Quasi-Gorenstein extended Rees algebras associated with filtrations
Naoki Endo
TL;DR
The paper addresses when the quasi-Gorenstein property deforms from the associated graded ring to the extended Rees algebra for Hilbert filtrations over Noetherian local rings. It develops a deformation criterion based on the Cohen–Macaulayness of the Matlis dual of a top local cohomology module and a precise length equality between $H^{d-1}_{\mathfrak m}(R)$ and $H^{d-1}_{\mathfrak M}(G)$, under suitable depth and finiteness hypotheses. The main result shows that, when $G(\mathcal{F})$ is quasi-Gorenstein and $\mathrm{depth}\,\mathcal{R}'(\mathcal{F})\ge d$ with finite $H^{d-1}_{\mathfrak M}(G(\mathcal{F}))$, the extended Rees algebra $\mathcal{R}'(\mathcal{F})$ is quasi-Gorenstein if and only if the stated length equality holds; this yields concrete, filtration-based criteria and special cases in small dimensions. The work extends prior deformation results by linking canonical modules, local duality, and filtration blow-ups, and provides practical criteria for dimension $3$ and $4$ with FLC, broadening the understanding of quasi-Gorenstein properties in blow-up algebras.
Abstract
This paper investigates the quasi-Gorenstein property of extended Rees algebras associated with the Hilbert filtrations on a Noetherian local ring.
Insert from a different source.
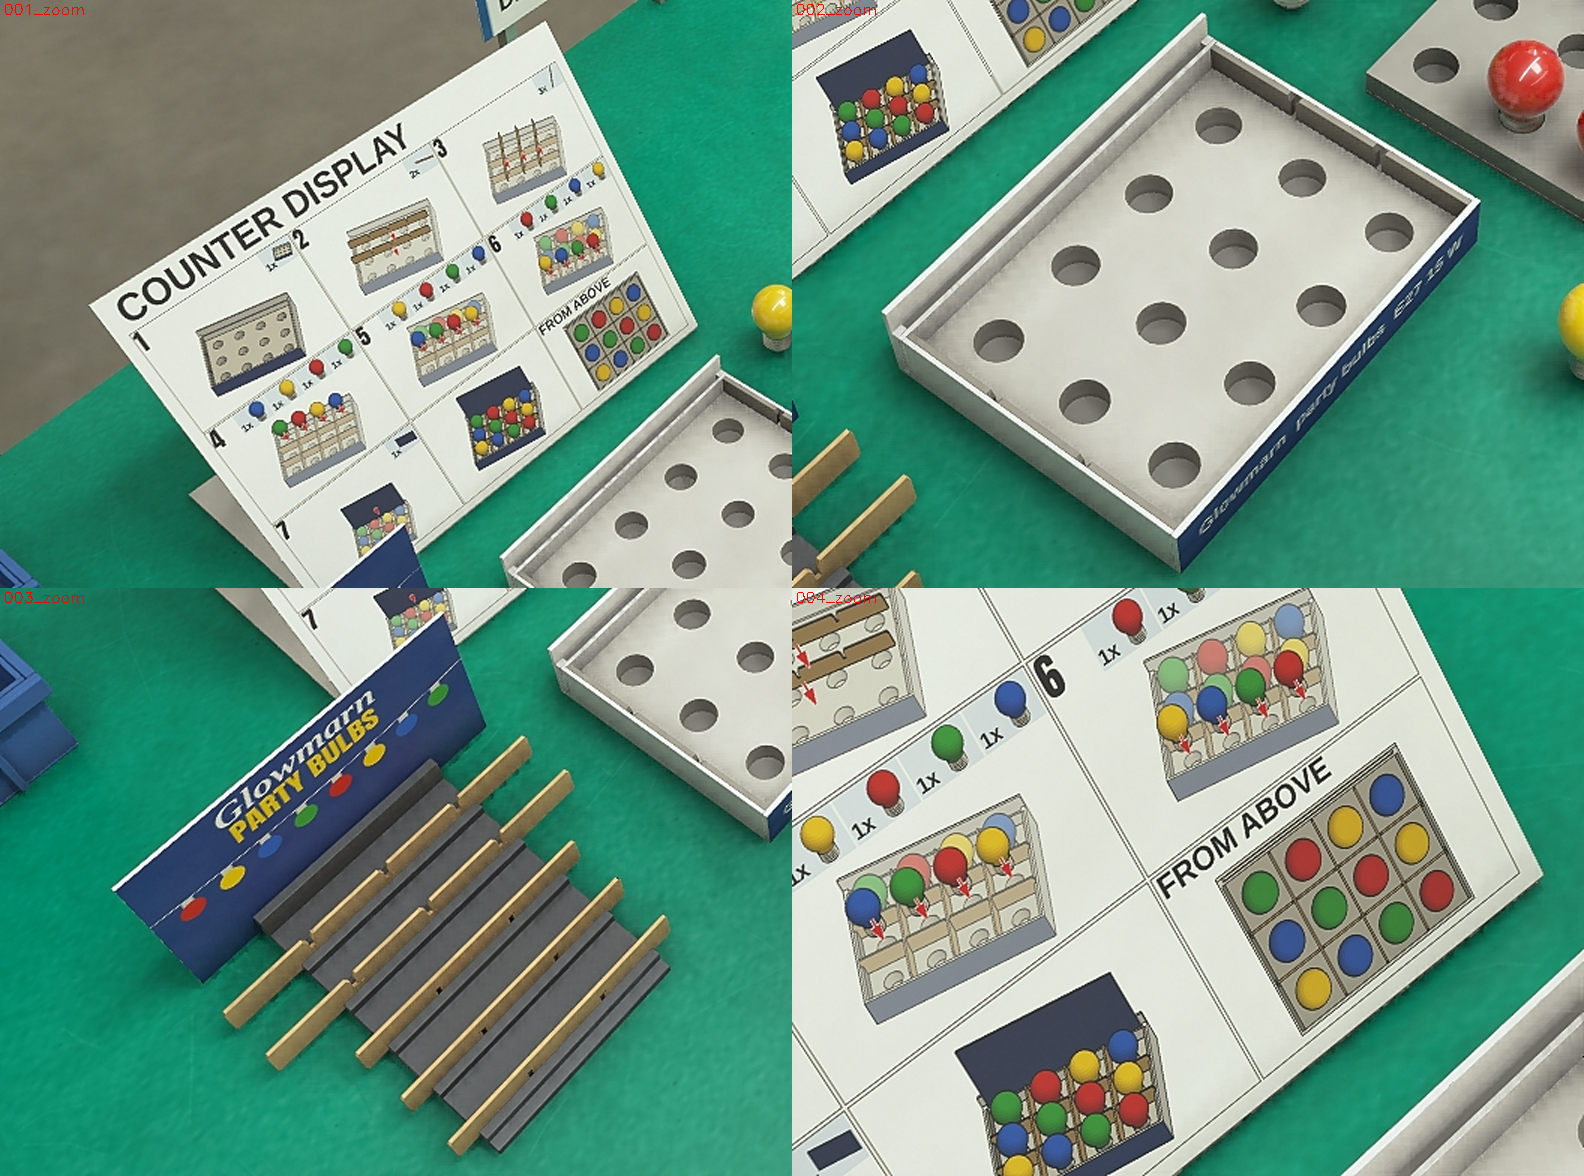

We provide necessary and sufficient conditions for the deformation of the quasi-Gorenstein property, characterized by the Cohen-Macaulayness of the Matlis dual of local cohomology modules. As a consequence, we offer a characterization of the quasi-Gorenstein property of extended Rees algebras in terms of conditions on the length of local cohomology.